The lock on the door was a simple one, though it could not be opened from the inside. Su-Mueng took a small device from his carrying sash, and after a little experimenting sprung it. Stepping inside, he found himself in a glass-walled foyer looking into the offender’s prison: a dwelling-place something like that in which Su-Mueng and his grandfather had lived, but larger and much, much more luxurious. It appeared to be untenanted. Su-Mueng examined a panel set into the rear wall of the foyer, replete with strip-dials, access sockets and so forth. He took his time-phase controller out of the bag he carried, waved it in front of the panel and observed the interior of the glass vessels, touching one or two of the external studs.

Then he picked up a microphone and spoke into it, trying to keep his voice calm and unemotional.

“Honoured father,” he said. “I know that you can see me, although I cannot see you. I am your son, Su-Mueng. I have returned to release you, if I can.”

He put down the microphone and returned to the wall panel; on one end of the model city was a metal plate which he placed against the panel. Magnetic bubbles circulated in the plate, inducing control currents in the apparatus within the wall.

He would never be made to believe that his father deserved the punishment that had been inflicted on him. The Retributive Council had sentenced him to solitary confinement in past time. He was out-synched – his personal “now-moment” back-graded to minutes, possibly only to a few tens of seconds, behind the common “now-moment” of the Leisure Retort. His solitude could not have been more complete, and was scarcely mitigated by the concession that he was not permanently confined to his apartments – being permitted during certain periods to wander within a restricted area – for everyone’s time was ahead of his; he could see them, but they could not see him, or hear him, or respond to him. He was like a ghost, moving among people who ignored him.

The mind of man, thought Su-Mueng, could not have devised a crueller exile.

The lights within the glass bottle flickered and raced. Suddenly the apartment shimmered and the artificially retarded time-field was abolished. There stood Hueh Shao, staring at him amazed, but like Su-Mueng forcing himself to adopt an attitude of dignified restraint.

The ex-minister bore a strong resemblance to his own father in the Production Retort – they were, in fact, of about the same age, a little under fifty – but the similarity was modified by the difference between the customs of the respective communities. He wore a long, wispy goatee beard and neatly cultivated mustachios that dropped down on either side of his mouth. The eyebrows were plucked, curved upward at their outer ends, and showed traces of cosmetic. The greying hair was carefully combed back, but was considerably longer than the cropped style affected down below.

He continued staring with steady eyes while Su-Mueng unlocked the inner door and stepped into the apartment.

“My son,” he said, “what foolishness is this?”

And Su-Mueng stared back, unable to speak, unable to explain what foolishness it was. Incredibly, his thoughts had never ranged beyond this moment: the moment when he set the old man free. His father, a revered elder individual of intelligence and resourcefulness, would surely know what to do, his subliminal thoughts had told him.

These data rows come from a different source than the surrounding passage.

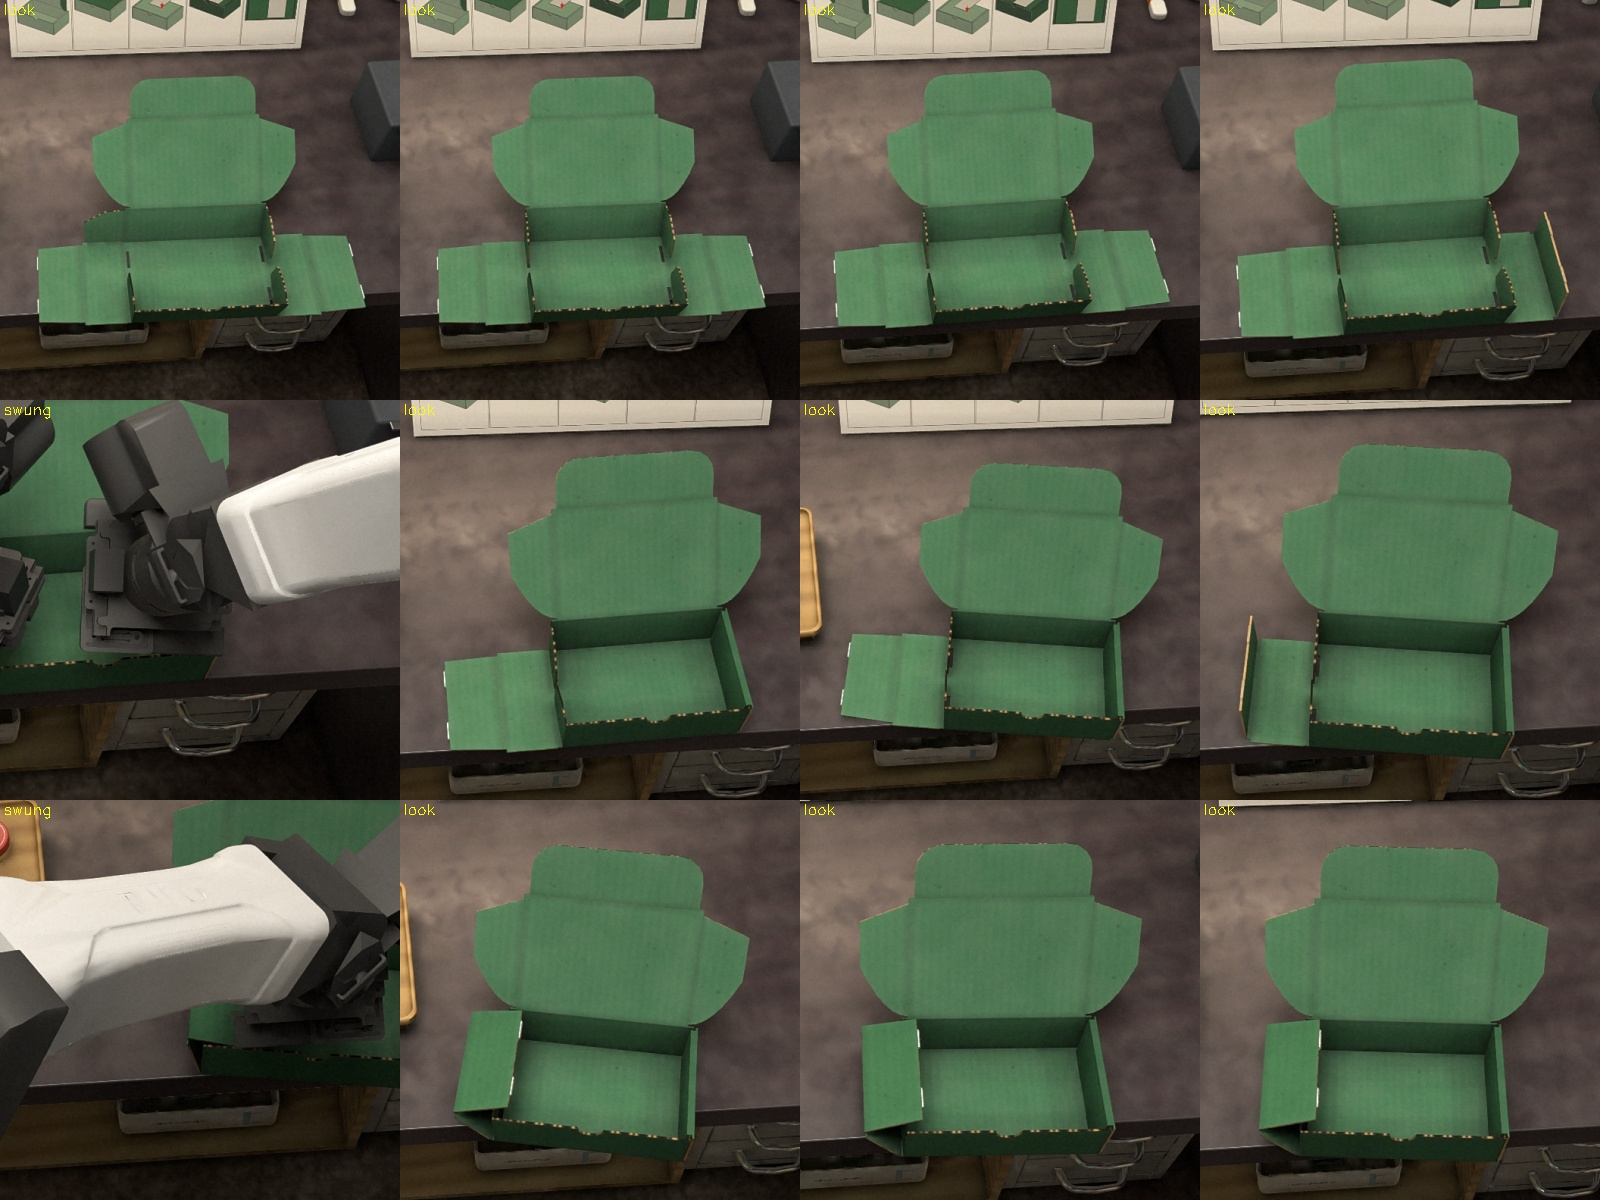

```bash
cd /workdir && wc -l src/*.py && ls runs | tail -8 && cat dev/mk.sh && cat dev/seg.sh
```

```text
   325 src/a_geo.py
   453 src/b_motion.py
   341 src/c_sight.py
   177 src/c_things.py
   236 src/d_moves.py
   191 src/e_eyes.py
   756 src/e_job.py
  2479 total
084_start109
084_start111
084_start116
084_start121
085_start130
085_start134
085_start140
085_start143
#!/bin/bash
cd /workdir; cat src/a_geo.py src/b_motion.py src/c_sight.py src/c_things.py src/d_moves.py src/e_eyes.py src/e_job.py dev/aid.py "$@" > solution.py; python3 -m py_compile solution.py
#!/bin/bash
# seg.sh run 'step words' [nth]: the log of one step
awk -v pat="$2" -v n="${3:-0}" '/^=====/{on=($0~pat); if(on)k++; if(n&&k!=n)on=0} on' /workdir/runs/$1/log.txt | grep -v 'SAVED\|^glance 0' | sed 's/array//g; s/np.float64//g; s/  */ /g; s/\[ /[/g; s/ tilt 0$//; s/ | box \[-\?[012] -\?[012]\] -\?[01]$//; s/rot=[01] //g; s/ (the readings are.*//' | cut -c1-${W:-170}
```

Only now did he realise that those thoughts were the thoughts of a ten-year-old boy, arrested at the moment when the law had torn him away from that father. His childish adoration had never died. And only now, as he faced Hueh Shao, did it come home to him that his father was as helpless and resourceless as himself.

6

A hush fell on the gathering in a quiet room in a derelict back street. Sobrie Oblomot stared at the tabletop, slightly embarrassed by the sympathy he felt emanating from the others.

“Sorry, Oblomot,” the Chairman said, somewhat awkwardly. “But at least your brother died like a comrade. Went out with a bang. And took four Titans with him.”

“That’s not as self-sacrificing as it sounds,” said Sobrie stiffly. “I’d commit suicide as well, rather than face what those bastards have waiting in Bupolbloc Two.”

The Group Leader from Kansorn nodded. “The Titans have been coming down hard lately. I admit I wake up sweating sometimes. I never go without my s-grenade, either.”